Conocí poco a Lohana, no voy a pretender una cercanía personal. Pienso en las amigxs que la amaban, que marcharon, discutieron, bailaron y lloraron con ella, pienso en las velas que encendieron alrededor del hospital Italiano hace días. Pero a pesar de todo la tengo, cerca, como todos, porque en este país le debemos mucho. Lohana cambió la Argentina. Dicho así parece una frase broncínea vacía, pero sucede que Lohana realmente lo hizo. Sin Lohana, no habría ley de identidad de género. Tampoco cuestiones básicas de dignidad: logró que la inscribieran en un colegio secundario, para maestra, con su nombre propio; fue candidata a diputada y asesora de legisladoras lo que, de paso, la convirtió en la primera travesti argentina con un trabajo estatal; fundó la primera cooperativa –la Nadia Echazú– dirigida e integrada por travestis y transexuales. Como escribe también Marta Dillon, “la enumeración podría seguir pero no es una cuestión de orden, sino de cómo se llega a la meta”.

Lohana es un ícono, me decía hace dos domingos Fernando Noy, es la Pacha, es Mercedes, es Atahualpa.
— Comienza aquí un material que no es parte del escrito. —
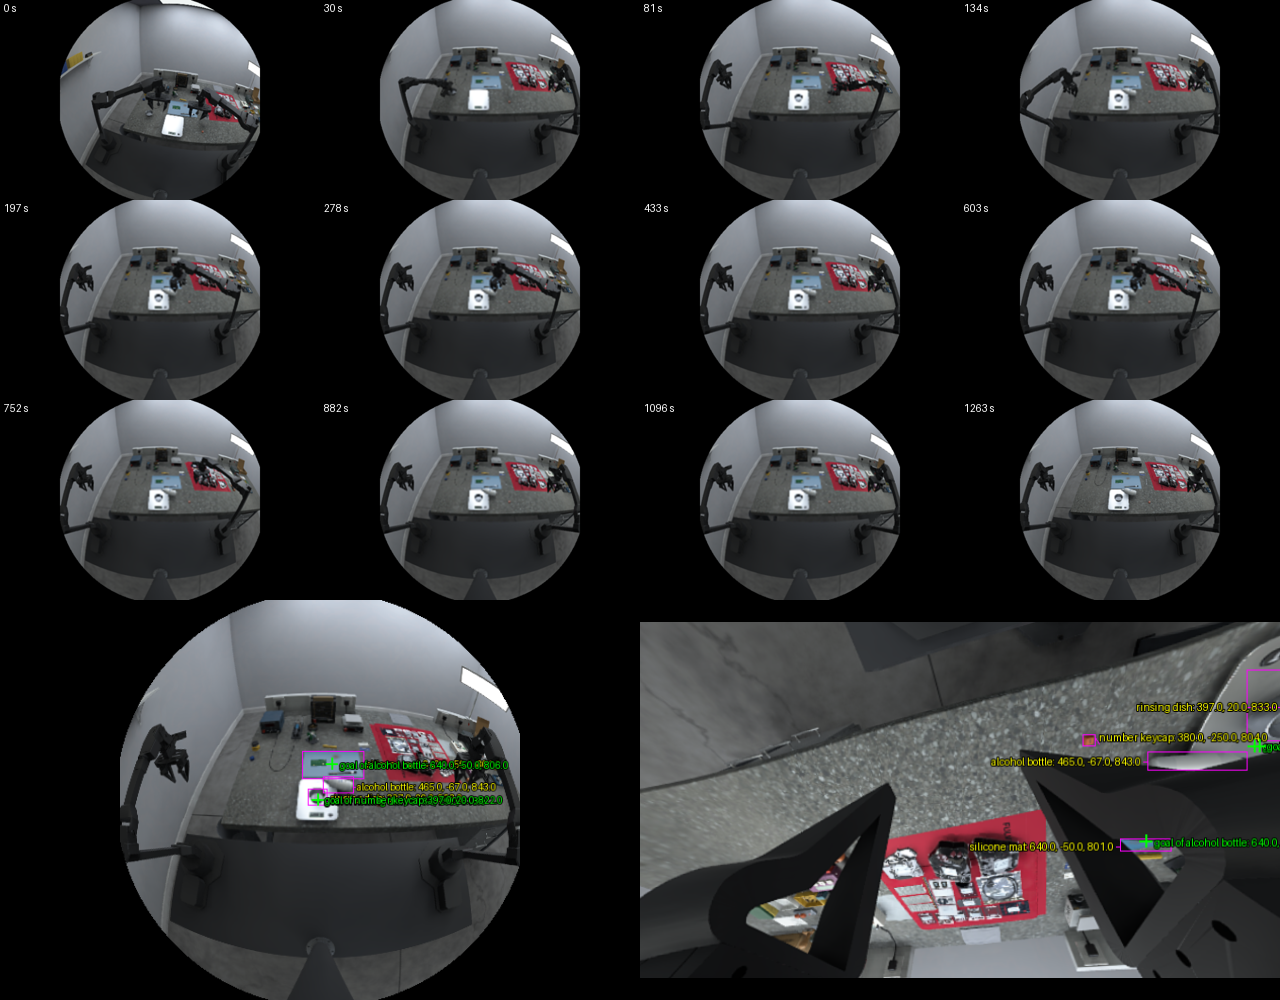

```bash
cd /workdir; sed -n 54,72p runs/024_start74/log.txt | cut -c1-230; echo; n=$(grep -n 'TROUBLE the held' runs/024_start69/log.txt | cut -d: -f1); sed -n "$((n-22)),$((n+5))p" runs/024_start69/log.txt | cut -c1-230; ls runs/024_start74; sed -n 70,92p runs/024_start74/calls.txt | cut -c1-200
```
María Moreno la llamaba “travestiarca”. No somos escoria, decía Lohana. Nuestro destino no es la cárcel ni el calabozo, decía. El motor del cambio es el amor, insistía, pero también la furia trava. Lohana era el amor y la furia. No sabemos, ahora, a horas de su muerte, lo que hemos perdido. No tenemos dimensión. Las palabras son insuficientes para explicarla, ¿será mejor una foto, esa donde levanta las manos con una remera que dice “Sin demora, identidad ¡¡ahora!!” ¿O la de los ojos casi cerrados, el poncho cubriéndole la espalda, ella parada de perfil con el Ministerio de Desarrollo Social y Evita de hierro en el fondo? ¿Aquella sexy con los brazos levantados, la remera lila, las tetas imponentes y los pómulos de reina? Mirarla, ver su estatura. Su talla. La ausencia de ese cuerpo que ella fundó político. Es casi carnaval y estamos de duelo.